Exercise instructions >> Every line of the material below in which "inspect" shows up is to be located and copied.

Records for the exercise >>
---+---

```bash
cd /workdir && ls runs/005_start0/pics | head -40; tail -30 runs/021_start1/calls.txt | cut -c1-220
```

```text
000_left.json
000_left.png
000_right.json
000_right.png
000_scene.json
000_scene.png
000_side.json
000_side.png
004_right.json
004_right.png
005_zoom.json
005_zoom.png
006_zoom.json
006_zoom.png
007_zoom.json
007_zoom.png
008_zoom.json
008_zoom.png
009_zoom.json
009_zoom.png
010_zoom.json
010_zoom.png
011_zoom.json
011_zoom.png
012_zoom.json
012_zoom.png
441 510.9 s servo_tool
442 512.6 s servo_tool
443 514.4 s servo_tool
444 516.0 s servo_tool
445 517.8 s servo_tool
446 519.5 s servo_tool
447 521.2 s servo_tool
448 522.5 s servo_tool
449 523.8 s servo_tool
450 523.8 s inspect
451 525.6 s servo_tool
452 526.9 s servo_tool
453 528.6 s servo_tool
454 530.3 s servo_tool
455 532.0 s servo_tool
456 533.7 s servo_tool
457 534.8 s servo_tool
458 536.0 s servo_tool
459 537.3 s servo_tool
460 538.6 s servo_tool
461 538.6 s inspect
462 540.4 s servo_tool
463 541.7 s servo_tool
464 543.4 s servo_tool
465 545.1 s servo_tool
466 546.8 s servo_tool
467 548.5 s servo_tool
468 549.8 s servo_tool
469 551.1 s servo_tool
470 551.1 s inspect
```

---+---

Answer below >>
450 523.8 s inspect
461 538.6 s inspect
470 551.1 s inspect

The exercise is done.